BUSINESS

Greeks brace for price increases

PROKOPIS HATZINIKOLAOU

TAGS: Taxation, Economy

Life will get even more expensive for Greeks as of next month following the government’s decision to raise a number of taxes, such as the value-added tax on most commodities and the special consumption tax on fuel, tobacco and coffee, as well as hikes on landlines, Internet and pay-TV.

The increase in the prices of a large number of goods will obviously lead to a reduction in consumption, which in turn will reduce state revenues, meaning that the government won’t meet the target it has set itself and agreed on with the country’s creditors.

According to the clauses of the multi-bill tabled in Parliament that will be passed into law on Sunday night, all products carrying the top VAT rate of 23 percent will undergo a fresh hike to 24 percent as of June 1. This concerns standardized food (pasta, rice, flour, coffee, cold cuts, chocolate, ice creams spices, packaged bread, refreshments and juice). Also set for hikes are public transport tickets, ferry, air and taxi fares, and food service.

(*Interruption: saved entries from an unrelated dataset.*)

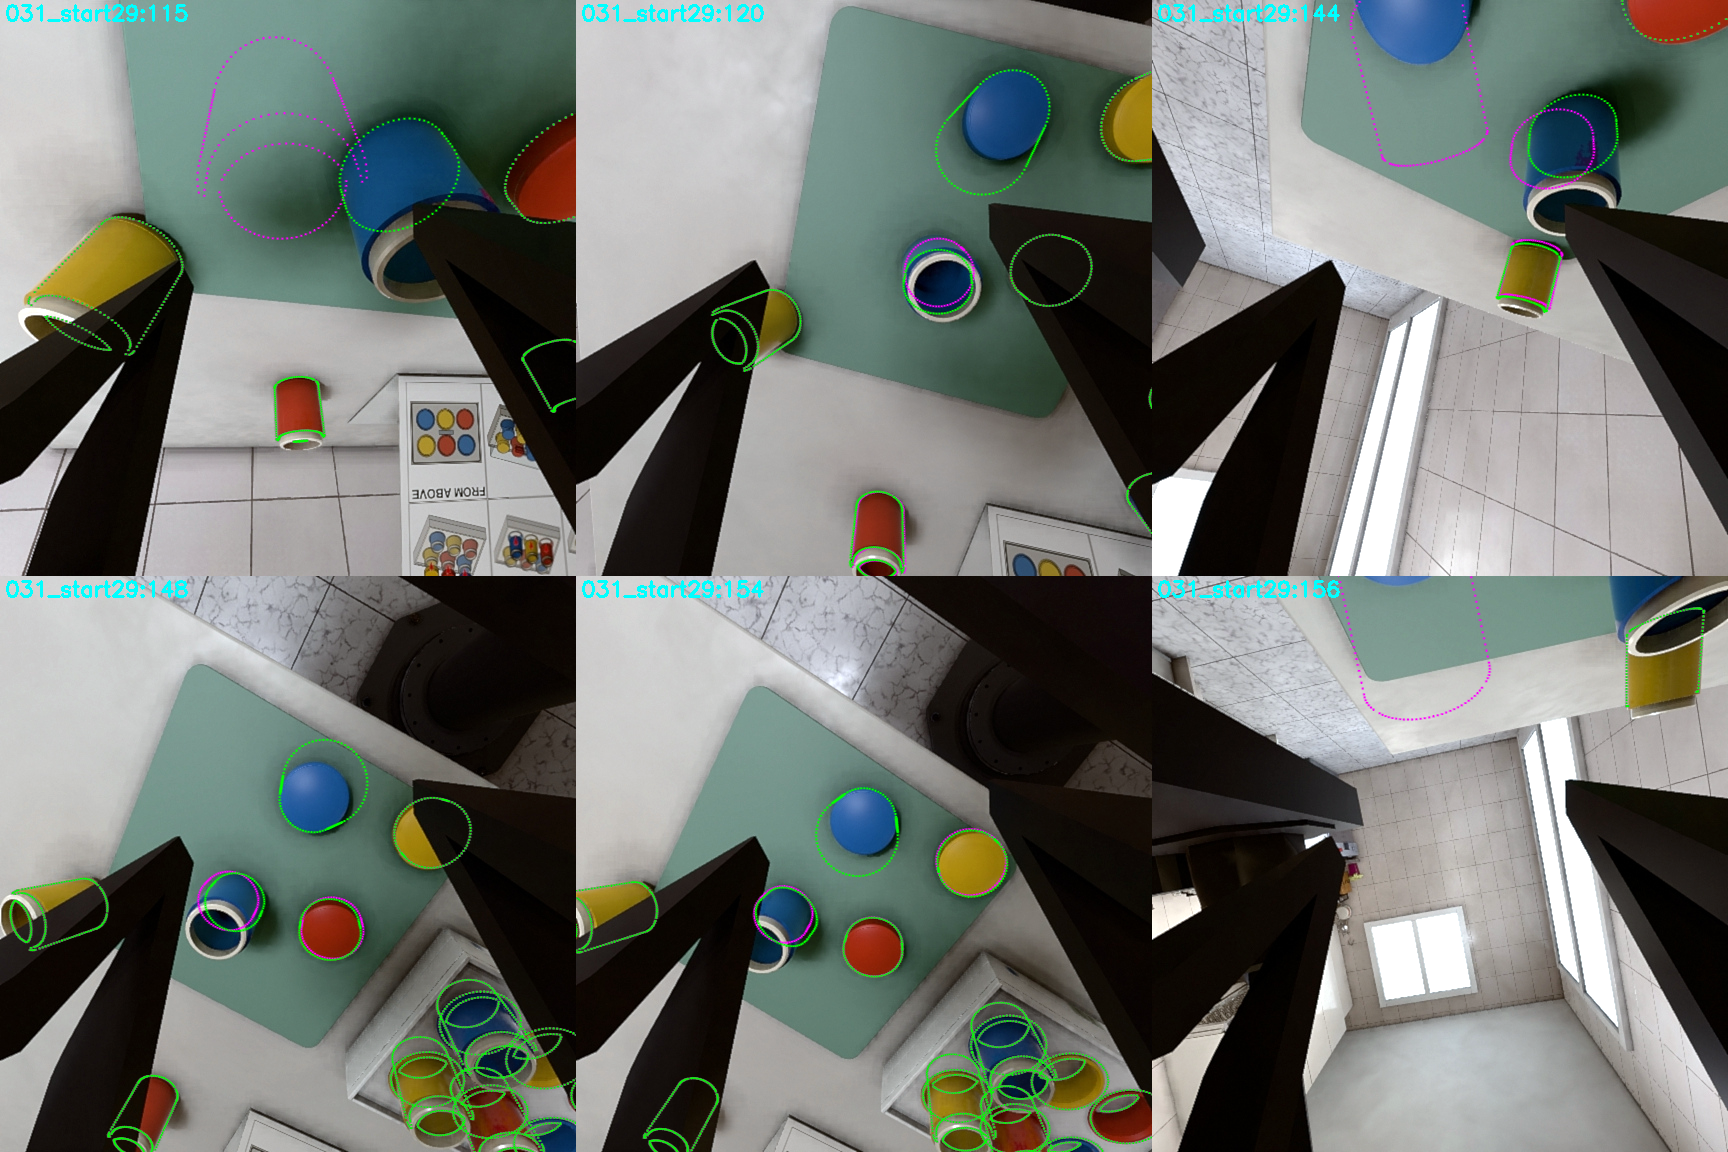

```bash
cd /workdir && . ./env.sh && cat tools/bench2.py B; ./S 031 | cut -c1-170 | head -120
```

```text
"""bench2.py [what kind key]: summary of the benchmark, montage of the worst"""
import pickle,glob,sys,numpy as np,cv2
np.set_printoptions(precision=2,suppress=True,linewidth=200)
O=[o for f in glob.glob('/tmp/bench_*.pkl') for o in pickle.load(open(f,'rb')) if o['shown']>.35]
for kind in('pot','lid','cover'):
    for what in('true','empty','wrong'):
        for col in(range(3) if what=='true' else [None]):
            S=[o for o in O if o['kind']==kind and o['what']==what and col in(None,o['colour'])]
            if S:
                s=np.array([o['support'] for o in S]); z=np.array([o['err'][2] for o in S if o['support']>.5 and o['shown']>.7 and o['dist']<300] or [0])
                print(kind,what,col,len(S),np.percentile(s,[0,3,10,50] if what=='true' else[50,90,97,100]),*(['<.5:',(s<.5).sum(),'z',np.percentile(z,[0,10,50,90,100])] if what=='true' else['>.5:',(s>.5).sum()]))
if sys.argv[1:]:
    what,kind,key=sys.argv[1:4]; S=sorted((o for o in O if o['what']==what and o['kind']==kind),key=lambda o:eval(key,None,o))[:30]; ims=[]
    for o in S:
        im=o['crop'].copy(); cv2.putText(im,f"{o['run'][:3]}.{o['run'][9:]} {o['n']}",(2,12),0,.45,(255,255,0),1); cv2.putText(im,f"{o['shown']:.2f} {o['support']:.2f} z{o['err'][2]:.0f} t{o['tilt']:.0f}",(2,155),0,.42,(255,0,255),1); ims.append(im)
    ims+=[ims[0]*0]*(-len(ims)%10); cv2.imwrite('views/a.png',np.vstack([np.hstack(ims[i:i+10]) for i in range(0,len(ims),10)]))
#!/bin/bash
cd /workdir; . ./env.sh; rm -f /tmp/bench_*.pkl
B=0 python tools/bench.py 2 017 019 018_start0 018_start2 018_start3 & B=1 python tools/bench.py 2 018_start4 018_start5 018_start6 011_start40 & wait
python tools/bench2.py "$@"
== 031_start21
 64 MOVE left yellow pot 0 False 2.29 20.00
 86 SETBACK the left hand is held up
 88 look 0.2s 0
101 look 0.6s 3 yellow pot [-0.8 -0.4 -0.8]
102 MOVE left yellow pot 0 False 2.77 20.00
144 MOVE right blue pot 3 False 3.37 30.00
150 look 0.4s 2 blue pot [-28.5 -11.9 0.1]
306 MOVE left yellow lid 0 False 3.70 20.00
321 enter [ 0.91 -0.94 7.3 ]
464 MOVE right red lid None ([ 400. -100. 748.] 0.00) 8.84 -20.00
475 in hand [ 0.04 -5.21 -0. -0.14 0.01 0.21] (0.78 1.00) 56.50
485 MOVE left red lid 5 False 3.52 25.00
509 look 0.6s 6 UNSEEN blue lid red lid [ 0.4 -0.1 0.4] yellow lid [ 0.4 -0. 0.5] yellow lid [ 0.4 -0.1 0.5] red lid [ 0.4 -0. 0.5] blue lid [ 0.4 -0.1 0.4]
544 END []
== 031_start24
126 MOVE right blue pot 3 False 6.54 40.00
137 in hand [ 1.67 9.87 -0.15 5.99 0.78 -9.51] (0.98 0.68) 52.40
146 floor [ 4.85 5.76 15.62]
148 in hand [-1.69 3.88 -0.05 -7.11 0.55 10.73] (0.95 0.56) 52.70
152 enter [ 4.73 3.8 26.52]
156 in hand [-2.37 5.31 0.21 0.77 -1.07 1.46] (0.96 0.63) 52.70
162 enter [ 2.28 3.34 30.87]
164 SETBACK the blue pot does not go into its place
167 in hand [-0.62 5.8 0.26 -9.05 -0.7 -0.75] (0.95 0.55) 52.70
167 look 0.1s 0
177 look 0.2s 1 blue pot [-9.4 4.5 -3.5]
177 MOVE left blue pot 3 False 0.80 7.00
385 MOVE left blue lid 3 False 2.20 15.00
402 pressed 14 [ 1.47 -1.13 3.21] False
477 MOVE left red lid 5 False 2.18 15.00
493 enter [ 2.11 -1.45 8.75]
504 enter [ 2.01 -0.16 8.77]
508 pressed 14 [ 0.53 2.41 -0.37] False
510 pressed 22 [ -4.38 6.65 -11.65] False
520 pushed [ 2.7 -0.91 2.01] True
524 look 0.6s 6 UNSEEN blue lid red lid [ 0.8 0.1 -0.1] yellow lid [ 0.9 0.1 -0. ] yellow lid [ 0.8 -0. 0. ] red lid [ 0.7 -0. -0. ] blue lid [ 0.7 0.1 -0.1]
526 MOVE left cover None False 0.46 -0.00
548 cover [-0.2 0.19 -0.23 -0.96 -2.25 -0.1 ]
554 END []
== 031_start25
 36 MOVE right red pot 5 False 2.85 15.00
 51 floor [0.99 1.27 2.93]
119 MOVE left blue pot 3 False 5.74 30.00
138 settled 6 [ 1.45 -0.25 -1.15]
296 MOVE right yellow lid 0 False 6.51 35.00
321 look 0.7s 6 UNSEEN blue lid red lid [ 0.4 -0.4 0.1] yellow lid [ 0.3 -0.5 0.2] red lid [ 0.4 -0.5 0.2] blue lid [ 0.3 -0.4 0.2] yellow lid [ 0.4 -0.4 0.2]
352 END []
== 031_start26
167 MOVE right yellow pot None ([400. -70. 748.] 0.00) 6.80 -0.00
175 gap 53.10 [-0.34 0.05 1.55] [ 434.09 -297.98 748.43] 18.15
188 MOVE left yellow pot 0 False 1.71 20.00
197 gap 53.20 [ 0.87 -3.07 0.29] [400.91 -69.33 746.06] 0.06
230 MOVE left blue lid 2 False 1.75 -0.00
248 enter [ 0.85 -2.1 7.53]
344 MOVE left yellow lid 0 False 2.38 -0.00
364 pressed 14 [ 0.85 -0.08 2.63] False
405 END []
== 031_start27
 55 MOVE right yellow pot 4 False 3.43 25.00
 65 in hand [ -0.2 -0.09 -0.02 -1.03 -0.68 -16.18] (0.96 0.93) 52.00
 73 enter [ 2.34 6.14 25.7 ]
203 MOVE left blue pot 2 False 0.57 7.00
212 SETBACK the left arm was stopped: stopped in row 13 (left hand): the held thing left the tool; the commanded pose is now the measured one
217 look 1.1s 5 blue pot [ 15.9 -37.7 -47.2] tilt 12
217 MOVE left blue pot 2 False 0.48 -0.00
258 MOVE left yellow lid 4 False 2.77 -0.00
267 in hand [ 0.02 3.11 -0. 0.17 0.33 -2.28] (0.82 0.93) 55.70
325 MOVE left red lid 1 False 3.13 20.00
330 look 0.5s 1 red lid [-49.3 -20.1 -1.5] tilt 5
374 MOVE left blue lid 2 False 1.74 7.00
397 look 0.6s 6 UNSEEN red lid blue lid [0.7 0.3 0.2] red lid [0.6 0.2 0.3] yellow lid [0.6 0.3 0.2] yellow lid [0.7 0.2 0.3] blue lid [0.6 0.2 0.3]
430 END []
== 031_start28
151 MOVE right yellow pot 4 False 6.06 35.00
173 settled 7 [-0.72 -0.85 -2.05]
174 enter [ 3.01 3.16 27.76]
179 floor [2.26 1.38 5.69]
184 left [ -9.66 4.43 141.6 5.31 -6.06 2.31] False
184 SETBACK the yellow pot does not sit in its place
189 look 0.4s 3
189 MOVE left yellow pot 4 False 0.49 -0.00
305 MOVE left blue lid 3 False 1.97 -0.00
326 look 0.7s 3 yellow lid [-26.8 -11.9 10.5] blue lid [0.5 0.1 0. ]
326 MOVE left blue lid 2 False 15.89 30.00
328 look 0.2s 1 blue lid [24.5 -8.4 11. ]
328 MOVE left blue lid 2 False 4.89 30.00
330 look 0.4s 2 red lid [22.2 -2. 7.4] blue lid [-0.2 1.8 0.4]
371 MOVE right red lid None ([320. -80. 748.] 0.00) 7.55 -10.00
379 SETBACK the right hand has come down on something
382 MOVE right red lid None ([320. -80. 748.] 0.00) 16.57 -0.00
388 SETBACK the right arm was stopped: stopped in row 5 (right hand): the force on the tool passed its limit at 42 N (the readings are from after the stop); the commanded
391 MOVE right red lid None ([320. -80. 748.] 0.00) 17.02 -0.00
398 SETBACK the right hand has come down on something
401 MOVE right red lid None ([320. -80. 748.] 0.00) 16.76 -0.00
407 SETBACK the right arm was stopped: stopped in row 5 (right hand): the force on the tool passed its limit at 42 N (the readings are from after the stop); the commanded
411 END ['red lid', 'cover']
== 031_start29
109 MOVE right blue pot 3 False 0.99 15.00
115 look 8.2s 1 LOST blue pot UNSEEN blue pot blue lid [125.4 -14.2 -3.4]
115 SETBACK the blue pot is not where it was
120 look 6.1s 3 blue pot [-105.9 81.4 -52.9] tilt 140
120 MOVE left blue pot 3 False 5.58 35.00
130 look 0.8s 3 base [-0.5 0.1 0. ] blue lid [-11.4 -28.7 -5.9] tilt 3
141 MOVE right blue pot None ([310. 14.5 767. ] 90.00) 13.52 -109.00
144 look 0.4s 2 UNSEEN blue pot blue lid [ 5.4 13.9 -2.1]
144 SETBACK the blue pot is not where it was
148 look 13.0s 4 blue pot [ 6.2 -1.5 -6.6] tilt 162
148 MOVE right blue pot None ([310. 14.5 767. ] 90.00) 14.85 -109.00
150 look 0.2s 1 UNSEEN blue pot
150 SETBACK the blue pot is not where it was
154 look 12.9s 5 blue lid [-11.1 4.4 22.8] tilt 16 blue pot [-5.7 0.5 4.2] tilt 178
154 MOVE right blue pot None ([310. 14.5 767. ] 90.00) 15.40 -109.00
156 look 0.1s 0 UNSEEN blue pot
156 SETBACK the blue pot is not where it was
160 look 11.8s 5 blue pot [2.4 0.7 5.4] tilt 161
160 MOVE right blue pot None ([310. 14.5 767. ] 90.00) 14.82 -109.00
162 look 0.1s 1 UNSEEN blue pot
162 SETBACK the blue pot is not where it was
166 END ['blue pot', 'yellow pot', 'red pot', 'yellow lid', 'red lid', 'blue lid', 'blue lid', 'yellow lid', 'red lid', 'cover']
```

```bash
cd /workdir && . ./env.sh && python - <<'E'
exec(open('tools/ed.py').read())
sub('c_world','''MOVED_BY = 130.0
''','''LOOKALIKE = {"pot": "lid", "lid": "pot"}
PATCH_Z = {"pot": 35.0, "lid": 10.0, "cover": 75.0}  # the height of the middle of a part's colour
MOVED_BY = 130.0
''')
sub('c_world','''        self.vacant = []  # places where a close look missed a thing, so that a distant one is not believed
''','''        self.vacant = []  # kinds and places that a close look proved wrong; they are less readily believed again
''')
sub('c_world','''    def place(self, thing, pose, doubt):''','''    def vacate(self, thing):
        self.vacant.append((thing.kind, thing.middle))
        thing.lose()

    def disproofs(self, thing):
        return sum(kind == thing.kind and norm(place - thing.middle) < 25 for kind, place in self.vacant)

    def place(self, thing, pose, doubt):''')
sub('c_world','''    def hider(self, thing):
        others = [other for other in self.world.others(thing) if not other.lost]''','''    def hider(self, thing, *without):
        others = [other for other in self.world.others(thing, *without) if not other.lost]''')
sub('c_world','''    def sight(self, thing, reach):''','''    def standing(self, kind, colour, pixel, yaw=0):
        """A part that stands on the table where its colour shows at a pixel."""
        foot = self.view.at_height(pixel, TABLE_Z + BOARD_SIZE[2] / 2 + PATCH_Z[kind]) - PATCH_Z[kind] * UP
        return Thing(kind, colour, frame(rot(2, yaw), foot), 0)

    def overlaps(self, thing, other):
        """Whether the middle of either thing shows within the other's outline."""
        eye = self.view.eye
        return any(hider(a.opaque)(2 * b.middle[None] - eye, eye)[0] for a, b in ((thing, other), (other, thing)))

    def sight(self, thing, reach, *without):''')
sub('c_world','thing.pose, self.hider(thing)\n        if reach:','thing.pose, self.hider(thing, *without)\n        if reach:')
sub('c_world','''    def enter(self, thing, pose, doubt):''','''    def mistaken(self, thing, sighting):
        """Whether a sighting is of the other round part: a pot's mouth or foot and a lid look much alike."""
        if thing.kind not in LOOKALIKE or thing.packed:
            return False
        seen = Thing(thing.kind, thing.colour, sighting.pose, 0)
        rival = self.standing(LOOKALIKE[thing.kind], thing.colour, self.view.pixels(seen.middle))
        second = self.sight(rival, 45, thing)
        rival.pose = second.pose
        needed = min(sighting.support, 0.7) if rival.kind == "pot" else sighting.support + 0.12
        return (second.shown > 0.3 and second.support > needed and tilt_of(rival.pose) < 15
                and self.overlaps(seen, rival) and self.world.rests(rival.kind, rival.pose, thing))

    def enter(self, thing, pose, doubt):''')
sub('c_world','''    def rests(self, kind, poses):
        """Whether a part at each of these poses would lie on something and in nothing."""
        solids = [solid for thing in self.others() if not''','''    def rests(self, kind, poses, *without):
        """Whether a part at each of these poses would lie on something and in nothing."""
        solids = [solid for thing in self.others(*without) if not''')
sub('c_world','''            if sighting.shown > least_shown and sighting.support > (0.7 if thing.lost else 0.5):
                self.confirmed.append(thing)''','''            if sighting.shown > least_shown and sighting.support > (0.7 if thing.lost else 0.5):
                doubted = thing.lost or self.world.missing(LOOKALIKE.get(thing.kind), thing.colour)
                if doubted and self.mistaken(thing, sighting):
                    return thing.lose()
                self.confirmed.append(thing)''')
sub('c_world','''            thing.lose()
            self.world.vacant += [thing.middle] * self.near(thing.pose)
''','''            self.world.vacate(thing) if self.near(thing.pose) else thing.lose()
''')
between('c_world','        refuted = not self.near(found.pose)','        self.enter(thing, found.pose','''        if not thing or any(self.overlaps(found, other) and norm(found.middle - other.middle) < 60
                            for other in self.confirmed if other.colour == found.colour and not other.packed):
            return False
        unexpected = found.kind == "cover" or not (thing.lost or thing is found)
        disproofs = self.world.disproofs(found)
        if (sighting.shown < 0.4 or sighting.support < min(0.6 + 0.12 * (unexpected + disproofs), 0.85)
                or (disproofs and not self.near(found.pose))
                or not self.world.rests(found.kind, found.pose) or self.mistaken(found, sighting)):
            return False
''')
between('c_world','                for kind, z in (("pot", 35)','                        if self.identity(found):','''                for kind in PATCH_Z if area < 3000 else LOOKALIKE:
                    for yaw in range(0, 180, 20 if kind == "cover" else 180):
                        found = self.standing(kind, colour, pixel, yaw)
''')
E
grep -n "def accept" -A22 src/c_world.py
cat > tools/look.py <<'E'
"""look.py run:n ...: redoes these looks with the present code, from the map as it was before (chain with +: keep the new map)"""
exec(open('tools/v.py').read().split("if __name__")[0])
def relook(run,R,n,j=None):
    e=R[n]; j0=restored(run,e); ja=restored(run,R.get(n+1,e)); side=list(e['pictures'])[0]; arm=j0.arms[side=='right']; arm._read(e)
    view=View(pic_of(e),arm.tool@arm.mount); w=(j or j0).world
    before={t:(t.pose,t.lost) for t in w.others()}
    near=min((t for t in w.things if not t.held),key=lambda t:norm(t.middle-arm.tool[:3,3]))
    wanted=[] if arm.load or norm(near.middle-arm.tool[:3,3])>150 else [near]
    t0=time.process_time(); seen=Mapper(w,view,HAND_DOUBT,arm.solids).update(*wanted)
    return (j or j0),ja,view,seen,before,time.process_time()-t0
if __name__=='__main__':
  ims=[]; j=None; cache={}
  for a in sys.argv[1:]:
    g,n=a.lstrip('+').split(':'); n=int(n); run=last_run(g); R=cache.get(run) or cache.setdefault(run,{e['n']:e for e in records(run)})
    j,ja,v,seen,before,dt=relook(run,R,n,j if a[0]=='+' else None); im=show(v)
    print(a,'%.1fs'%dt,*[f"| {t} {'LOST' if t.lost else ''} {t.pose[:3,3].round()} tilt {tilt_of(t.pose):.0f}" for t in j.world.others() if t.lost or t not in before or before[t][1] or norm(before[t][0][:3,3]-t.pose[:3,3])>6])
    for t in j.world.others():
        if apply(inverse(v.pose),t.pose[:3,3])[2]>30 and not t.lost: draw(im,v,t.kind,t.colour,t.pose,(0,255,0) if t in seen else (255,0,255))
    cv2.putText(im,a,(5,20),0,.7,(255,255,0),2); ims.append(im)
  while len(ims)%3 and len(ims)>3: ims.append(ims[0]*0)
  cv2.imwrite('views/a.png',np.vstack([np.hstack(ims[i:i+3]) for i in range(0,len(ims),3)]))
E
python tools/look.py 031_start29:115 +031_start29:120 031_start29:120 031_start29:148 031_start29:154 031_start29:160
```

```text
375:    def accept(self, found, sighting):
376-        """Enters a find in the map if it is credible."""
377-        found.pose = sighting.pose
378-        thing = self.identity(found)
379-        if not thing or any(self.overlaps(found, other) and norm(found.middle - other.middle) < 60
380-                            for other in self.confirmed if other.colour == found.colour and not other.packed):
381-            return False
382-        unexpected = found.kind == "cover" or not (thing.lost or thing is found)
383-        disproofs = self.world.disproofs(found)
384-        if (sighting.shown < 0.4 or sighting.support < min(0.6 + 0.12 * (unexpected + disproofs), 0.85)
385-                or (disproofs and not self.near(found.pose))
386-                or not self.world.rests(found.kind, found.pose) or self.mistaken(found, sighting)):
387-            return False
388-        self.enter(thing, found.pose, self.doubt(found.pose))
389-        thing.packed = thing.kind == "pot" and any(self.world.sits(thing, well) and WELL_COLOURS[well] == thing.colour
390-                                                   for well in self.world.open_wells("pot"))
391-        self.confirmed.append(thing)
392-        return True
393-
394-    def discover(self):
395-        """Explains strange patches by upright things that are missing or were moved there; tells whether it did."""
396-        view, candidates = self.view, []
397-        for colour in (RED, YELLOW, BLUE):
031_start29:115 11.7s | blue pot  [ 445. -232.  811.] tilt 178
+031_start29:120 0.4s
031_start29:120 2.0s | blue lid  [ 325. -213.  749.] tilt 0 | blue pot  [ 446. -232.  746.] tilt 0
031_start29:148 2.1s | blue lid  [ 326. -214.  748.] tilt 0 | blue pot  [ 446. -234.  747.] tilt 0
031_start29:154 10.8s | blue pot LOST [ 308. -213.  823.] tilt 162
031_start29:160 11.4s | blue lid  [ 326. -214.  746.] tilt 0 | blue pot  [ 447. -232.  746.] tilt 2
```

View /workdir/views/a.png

The VAT hike is not the only factor that will see prices rising. The transport of goods will also become more expensive as gasoline and diesel will rise by three to five cents per liter due to the increase in the special consumption tax on fuel, followed by a rise of five to six cents per liter on heating oil as of October.

Tax on cigarettes is set to climb from 20 to 26 percent, and even the liquids used in electronic cigarettes will see their prices go up. The price of coffee will rise by two to four euros per kilo.

From January 2017 telecommunication companies are expected to pass the tax imposed on them by the government on to their clients. This amounts to 5 percent on the monthly bill for landline and Internet services, on top of which VAT will be imposed.

Similarly, pay-TV companies will have to add a 10 percent charge to each monthly bill as of June 1, 2016, including the fixed payment customers pay to the service supplier, before VAT. That means pay-TV viewers will also pay VAT on the extra tax they now pay.